The Emotion Whisperer is a subtle tool that can prompt the visually impaired with the body language they’re otherwise missing out on. It comes with a pair of camera glasses that sends images of conversation partners to an emotion recognition app.
Simon Dogger lost his sight in the second year of his school career at the Design Academy Eindhoven. After a five year medical rehabilitation period Simon decided to finish his bachelor in design and returned to Eindhoven. Simon got granted funds in order to hire alumni, known as the Dogger Collectief, that guide, conceptualize, and execute designs for him. This collective started in 2014, in the spring of 2017 Simon graduated with a Bachelor in Design.
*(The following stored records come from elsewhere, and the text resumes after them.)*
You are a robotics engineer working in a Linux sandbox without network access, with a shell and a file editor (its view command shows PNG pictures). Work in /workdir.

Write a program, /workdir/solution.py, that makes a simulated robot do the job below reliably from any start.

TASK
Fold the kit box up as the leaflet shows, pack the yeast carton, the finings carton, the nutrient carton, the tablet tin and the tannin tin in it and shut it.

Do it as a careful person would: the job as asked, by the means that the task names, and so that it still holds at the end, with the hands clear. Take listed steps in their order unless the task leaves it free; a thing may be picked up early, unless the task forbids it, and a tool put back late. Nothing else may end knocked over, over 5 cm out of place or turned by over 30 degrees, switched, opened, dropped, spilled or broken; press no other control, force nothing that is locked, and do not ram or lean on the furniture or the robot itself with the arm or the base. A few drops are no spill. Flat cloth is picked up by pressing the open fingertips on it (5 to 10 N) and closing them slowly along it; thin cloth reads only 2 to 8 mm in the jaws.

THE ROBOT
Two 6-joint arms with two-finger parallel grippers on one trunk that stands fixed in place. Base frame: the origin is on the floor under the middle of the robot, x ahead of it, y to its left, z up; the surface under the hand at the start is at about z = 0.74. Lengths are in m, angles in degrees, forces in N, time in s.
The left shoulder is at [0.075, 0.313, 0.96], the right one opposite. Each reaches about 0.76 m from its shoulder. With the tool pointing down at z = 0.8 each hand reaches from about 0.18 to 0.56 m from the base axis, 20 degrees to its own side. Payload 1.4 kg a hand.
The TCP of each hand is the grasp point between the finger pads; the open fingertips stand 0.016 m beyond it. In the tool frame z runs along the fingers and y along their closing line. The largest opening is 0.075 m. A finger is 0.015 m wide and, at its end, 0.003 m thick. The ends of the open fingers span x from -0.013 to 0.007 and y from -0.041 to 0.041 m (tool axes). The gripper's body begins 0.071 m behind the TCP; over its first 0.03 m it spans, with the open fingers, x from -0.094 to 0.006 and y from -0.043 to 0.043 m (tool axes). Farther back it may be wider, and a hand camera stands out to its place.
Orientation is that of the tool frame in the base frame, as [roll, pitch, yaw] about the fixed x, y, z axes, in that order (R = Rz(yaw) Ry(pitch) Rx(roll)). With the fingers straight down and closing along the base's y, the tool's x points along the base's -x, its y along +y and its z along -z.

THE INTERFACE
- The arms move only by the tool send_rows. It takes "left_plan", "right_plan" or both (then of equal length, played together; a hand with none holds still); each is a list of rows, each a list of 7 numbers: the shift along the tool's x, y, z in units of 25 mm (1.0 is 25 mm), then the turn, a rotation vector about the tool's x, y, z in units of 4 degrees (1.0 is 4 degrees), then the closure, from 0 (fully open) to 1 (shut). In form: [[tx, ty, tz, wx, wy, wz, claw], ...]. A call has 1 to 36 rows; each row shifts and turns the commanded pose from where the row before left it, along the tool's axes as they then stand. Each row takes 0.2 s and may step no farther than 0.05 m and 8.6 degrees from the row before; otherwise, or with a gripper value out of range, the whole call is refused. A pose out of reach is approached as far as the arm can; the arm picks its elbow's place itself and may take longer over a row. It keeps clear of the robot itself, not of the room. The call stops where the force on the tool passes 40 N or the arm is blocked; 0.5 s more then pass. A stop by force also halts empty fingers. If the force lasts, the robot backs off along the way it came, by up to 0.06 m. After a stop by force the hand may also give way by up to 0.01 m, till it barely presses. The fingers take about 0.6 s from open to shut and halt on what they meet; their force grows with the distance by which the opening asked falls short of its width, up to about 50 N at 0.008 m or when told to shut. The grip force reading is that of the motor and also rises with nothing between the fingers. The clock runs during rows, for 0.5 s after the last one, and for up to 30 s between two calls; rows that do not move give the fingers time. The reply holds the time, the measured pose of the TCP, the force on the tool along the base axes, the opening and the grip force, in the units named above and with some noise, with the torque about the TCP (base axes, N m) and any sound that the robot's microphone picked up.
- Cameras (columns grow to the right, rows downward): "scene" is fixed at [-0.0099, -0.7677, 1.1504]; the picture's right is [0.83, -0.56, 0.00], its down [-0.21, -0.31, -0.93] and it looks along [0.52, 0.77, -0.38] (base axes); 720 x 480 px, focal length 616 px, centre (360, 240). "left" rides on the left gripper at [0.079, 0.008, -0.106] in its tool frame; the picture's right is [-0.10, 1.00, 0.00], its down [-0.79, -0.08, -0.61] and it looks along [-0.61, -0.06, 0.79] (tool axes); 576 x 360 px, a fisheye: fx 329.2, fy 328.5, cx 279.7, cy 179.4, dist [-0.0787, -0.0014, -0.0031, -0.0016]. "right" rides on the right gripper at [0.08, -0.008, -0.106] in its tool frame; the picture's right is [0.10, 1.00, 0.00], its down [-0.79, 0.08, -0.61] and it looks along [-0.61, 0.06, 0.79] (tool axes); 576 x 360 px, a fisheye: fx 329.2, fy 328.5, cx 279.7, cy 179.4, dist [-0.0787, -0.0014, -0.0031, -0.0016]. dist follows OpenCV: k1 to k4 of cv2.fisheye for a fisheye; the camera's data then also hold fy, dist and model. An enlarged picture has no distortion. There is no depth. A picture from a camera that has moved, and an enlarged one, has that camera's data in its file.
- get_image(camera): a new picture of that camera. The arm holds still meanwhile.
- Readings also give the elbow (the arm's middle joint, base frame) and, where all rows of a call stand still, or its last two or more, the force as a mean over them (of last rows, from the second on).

The Emotion Whisperer is Simon’s graduation project for his bachelor’s degree. Inspired by Simon’s Mood Colors app, an entry in a contest organized by Orange Telecom, this 6 month long project received several awards including the René Smeets Price and the iF Design Talent Award 2017. By using facial recognition software expressions are analyzed and translated into a sensory signal. The connected handheld device sends out a specific vibration and thereby signaling the user of the body language of their conversation partner.
Simon spent a considerable amount of time on the interaction design of the app and what he called the “sound interface.” Using Apple’s speech to text function as a guiding framework, Simon made sure that starting from the beginning the Dogger Collective included the guidelines of this sound interface. This would make sure that the app would be effective to operate without the need of adjustments later on in the process.
To make the app as user friendly as possible for its target audience Simon constructed the following priorities:
- Minimize the amount of components
- Minimize the length of the sentences and distill their content
- The position of the components
- The physical interaction with the app (swipe, open, activate)
Simon envisioned that facial expressions could be measured on a scale from 0 to 100. Taking happiness as an example that scale would look somewhat like this:
- 0 = neutral
- 20 = a starting smile
- 70 = laughter
- 100 = ROFL
Ultimately this dynamic scale needs to be translated to the haptic feedback of the handheld device. However, current facial recognition software is at the moment not powerful enough to recognize the intensity of someone's emotion and place it on a scale. Simon therefor translated the recognition of emotions into a true/false statement. Almost comparable with a with a boolean variable. A true return would prompt the device to give of the haptic feedback.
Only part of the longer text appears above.